A cold snap that kills all the new leaves is an ambiguous way to usher in Easter, the holiday of renewal and new life, but my Easter visit with my family was invigorating nonetheless. Spending time with my family was a blessing, and it sounds like my brother's going through a potentially rewarding set of trials. He's interning at one of Music Row's many song publishing companies, and now he's got the gig of listening to their song demos, pairing them up with likely performers, and pitching the songs to the performers' staff. The next country album you listen to, if you listen to modern country, might include a song my brother matchmade. Of course if they give this gig to interns it may not be quite as hot a job as it sounds like to starry-eyed l'il Aaron.
I sat in on a Sunday School lesson my Dad taught; it's obvious Dad would like to get more intellectual dialectic going, but the sweet elderly people in the audience were obviously more attuned to folk wisdom and familiar pieties than to the eggheadedness of Dad's Robert Nouwen-inflected lesson. They seem awful impressed by him, though. There's another Sunday School group there that I usually attend when I visit, and it's much more up for brainy discourse and Scriptural parsing. It's also about a half-dozen people.
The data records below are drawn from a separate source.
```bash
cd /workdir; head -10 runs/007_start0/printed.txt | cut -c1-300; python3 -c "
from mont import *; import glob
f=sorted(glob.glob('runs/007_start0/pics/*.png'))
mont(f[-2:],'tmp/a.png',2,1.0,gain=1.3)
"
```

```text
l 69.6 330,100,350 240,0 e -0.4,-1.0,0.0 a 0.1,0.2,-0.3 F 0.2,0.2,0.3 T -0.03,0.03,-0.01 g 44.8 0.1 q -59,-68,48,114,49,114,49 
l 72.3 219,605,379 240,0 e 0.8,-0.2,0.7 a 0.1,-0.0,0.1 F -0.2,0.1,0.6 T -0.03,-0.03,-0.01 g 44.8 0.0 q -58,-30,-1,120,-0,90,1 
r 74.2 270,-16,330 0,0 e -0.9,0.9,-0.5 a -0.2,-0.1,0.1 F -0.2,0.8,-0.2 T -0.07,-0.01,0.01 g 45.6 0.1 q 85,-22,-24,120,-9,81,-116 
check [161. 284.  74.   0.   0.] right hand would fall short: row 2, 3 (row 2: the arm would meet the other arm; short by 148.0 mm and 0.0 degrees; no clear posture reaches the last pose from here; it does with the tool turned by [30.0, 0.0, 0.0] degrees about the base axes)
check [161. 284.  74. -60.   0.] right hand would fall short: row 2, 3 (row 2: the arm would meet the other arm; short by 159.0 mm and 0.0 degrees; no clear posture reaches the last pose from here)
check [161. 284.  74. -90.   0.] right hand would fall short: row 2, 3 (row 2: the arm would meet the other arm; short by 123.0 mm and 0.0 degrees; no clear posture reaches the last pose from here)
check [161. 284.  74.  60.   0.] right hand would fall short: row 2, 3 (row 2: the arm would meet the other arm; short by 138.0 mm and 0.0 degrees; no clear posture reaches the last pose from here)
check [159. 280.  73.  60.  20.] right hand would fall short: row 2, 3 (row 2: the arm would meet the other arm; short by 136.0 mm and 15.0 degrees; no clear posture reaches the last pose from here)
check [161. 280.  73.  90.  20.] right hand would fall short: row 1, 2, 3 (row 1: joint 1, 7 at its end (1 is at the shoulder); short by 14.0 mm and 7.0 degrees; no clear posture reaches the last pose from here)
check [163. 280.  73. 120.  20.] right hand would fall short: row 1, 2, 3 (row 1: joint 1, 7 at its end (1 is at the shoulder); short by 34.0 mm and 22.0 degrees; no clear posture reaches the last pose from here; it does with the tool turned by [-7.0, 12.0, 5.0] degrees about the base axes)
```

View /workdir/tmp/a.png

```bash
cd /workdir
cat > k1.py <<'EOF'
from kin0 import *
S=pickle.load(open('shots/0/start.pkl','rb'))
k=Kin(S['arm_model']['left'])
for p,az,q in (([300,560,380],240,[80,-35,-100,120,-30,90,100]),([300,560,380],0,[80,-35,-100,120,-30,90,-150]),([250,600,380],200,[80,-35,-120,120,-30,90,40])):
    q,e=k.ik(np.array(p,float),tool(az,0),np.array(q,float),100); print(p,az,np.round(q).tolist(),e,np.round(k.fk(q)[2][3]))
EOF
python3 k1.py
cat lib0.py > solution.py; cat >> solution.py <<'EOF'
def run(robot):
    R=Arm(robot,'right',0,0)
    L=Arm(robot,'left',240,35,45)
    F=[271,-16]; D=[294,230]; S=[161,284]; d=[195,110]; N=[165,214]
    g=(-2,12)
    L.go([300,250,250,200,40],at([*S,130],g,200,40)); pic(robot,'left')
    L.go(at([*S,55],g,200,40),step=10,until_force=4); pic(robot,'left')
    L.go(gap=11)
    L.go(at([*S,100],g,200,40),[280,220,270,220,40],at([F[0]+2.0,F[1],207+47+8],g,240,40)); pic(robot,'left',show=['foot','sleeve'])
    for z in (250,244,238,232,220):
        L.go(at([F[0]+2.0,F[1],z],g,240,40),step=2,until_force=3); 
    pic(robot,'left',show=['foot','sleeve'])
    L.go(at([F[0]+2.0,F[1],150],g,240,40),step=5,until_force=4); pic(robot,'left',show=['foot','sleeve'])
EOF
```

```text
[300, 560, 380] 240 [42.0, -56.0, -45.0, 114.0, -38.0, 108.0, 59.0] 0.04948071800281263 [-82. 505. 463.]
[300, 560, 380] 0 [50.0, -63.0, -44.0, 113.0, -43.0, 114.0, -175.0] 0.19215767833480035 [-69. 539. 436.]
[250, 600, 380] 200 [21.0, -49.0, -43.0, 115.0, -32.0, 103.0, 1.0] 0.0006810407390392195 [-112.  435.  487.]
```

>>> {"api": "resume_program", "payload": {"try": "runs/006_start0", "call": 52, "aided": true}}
We watched Robert Altman's McCabe and Mrs. Miller, which is one of my Dad's faves; Mom seems a bit ambivalent about it. I loved it, and it inspired a family discussion about violence. I was intrigued that the first violence in the film takes place about two-thirds of the way in. Dad pointed out that I'd forgotten a s--bbing early in the film, probably because it's done in Altmanesque mise-en-scene rather than more upfront Hollywood Violence Mode, and Mom pointed out that the story is violent against women almost from the start, since most women in it are subjugated in prostitution. McCabe is a wanna-be Alpha Male who succeeds on a tiny scale, but soon finds that as more people come to town he is neither the best business mind nor the hardest tuff guy in town. It's a familiar story, since we've all seen or lived it, but it's more familiar in life than in movies. There are plenty of underdog stories in movies, but not many that deal with a gap between the underdog's self image and the reality. Also; although I've never indulged in illegal drugs, stories about opium and heroin, the numbing drugs, appeal to me somehow. Naked Lunch, novel and film, intrigue me just as hard-headed Mrs Miller's succumbing to opium intrigues me. Burroughs writes that a heroin-user can stare at a shoe for hours, and that the heroin junkie's surroundings have NO EMOTIONAL AFFECT. I can't sit still and get focused, and everything in my surroundings is coiled with explosive emotional affect for me. So it's a good thing for me that Burroughs points out this artificial Buddha mind dissolves as soon as the junk runs out, and the junkie goes mad for more junk.